TC: I agree with all that. I think we accepted the RFC on restrictions. But nobody's picked up the impl. I'd be interested in the thoughts of the wasmtime team on the RFC and restrictions. A recent change to that RFC was consolidating the fields to where it's unsafe to touch the field at all. Is that useful to wasmtime? Does it fit the model?
Josh: I think they did but there may be some subsequent pushback on the syntax.
https://github.com/rust-lang/rfcs/blob/master/text/3323-restrictions.md
https://github.com/rust-lang/rfcs/pull/3458 (and *many* discussions about how it should work).
### Working with Pin is hard
TC: We have an in-progress lang experiemnt for pin-ergomonics which is addressing a lot of these points. As we go along with that, I'd be particularly interested in you guys trying it out and how it imppcats wasmtime.
Josh: :100: `:mood:`. I would be interested to know to what degree your preferred solutions would be "we need to use Pin for the necessary things for the types we're using" or "in an ideal world we'd rather not use Pin". Where is Pin coming up and are these cases where there's absolutely no way other than using Pin? For instance, if we had native support for self-referential types.
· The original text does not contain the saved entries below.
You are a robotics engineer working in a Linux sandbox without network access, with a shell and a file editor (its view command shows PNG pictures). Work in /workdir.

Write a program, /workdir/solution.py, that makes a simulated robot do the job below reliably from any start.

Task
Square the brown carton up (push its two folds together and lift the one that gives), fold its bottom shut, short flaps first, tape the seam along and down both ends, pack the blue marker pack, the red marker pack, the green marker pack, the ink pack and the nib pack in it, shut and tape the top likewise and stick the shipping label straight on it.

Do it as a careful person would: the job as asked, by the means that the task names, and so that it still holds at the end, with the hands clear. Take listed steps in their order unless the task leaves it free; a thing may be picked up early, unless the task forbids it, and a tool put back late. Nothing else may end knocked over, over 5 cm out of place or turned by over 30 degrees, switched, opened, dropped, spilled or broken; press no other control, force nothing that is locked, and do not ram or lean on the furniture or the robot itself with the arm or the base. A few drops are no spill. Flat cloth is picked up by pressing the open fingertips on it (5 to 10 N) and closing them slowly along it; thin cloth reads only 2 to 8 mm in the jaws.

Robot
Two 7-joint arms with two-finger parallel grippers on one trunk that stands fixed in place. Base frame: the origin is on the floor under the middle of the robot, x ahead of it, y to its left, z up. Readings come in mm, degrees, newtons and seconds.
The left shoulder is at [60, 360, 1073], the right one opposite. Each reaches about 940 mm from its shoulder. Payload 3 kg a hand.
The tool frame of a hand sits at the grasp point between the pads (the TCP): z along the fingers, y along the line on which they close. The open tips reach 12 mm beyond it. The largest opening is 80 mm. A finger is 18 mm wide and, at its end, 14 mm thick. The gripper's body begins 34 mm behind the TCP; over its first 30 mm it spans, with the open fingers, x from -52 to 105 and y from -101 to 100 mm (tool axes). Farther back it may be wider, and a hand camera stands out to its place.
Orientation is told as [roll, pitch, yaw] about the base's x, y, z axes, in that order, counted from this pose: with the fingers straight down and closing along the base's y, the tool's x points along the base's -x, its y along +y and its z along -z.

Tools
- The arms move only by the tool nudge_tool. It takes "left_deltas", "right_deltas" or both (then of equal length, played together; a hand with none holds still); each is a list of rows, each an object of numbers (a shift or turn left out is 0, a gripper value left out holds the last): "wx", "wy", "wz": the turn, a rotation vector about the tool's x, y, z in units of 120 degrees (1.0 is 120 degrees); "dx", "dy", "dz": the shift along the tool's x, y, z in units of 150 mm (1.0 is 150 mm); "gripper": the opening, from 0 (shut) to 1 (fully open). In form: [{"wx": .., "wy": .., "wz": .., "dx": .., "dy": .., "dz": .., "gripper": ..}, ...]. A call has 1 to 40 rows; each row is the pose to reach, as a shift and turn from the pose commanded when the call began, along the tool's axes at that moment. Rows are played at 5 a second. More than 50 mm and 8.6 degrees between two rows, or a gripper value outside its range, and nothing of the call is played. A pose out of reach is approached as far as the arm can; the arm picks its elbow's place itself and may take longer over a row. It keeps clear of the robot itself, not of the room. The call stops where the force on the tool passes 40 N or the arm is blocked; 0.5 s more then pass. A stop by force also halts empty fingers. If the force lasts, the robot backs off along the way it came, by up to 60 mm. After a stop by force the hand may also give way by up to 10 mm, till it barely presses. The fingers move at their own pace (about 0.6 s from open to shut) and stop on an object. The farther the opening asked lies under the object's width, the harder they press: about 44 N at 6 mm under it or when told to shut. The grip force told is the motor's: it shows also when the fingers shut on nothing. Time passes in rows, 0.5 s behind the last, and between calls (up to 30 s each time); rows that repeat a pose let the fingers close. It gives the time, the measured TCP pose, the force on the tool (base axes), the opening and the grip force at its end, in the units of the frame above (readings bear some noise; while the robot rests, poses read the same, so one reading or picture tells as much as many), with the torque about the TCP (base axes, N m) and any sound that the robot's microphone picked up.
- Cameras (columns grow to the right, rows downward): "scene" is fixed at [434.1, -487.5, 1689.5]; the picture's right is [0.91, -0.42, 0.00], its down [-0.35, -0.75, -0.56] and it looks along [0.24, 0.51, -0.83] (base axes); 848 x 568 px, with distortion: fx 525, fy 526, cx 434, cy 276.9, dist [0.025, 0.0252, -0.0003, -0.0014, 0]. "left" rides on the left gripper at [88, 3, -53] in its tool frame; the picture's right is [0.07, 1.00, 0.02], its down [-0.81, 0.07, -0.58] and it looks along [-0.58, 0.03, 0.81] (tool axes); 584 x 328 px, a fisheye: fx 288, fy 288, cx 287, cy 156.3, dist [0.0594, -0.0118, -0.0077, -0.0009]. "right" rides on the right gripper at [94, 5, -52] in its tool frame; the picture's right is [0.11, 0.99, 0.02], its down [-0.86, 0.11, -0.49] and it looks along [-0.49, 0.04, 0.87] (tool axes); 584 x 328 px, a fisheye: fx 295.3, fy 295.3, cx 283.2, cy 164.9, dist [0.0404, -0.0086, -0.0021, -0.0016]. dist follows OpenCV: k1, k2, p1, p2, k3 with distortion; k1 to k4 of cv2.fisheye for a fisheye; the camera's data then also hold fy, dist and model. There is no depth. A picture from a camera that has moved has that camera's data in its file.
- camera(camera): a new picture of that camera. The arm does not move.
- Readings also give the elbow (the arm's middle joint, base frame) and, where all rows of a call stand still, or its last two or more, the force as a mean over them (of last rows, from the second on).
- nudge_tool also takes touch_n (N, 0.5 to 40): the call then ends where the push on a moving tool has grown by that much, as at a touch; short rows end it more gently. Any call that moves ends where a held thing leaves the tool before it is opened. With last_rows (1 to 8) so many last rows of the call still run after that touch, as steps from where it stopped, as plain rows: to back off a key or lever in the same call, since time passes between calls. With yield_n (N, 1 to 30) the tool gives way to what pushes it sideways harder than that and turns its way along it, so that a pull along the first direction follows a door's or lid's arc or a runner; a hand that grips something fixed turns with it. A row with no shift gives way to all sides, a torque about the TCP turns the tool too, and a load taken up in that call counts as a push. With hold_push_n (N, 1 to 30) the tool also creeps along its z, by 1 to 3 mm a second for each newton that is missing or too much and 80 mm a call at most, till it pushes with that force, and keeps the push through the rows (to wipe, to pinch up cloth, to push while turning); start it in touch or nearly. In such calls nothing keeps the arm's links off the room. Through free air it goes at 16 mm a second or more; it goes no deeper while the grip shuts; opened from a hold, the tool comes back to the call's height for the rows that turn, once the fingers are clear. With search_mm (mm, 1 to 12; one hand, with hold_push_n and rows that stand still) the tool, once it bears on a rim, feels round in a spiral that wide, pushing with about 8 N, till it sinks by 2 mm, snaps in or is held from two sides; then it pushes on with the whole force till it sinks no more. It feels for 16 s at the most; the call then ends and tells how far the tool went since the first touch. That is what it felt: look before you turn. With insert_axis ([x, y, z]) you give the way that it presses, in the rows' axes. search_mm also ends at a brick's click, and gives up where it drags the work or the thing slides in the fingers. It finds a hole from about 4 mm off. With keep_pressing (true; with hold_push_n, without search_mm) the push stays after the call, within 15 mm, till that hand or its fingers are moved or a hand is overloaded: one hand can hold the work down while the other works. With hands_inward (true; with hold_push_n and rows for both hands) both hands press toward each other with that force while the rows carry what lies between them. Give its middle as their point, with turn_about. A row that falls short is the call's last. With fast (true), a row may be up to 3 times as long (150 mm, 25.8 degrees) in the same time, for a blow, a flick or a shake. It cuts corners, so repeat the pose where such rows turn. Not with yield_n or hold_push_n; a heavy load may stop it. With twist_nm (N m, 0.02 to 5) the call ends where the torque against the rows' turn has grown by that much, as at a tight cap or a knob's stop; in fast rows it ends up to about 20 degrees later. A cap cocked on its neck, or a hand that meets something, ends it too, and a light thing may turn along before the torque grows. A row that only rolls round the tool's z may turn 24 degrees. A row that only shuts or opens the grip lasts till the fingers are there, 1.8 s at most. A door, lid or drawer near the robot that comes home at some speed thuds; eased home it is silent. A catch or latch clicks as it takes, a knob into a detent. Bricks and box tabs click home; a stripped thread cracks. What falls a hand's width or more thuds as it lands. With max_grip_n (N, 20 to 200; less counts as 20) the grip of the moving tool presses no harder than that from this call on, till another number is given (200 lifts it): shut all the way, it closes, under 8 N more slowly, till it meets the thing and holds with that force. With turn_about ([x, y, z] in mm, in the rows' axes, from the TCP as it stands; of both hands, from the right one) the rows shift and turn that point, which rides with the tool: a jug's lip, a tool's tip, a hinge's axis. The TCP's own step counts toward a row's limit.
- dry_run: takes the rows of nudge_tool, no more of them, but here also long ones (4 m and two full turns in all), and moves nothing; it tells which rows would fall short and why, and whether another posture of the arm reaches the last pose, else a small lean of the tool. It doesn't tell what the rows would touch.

nikomatsakis: we're working on it I think, does the existing scope handle these issues?
Tyler: +1. I think we're working on all the issues the doc brought up.
### Unleakable types
Josh: Unleakable types - would love to have these (some form of linear typing). At least at the moment, passing ownership around has been our expected model for working with things like io-uring as well, but I'd personally be interested in seeing what better models might be possible if we had linear types. I'd really like to do this using one of the simple proposals that doesn't make a larger overhaul to Rust; those larger overhauls seem relevant for being able to handle these types generically (on par with `?Sized` or possibly worse), but it seems like we could defer them for many simple cases.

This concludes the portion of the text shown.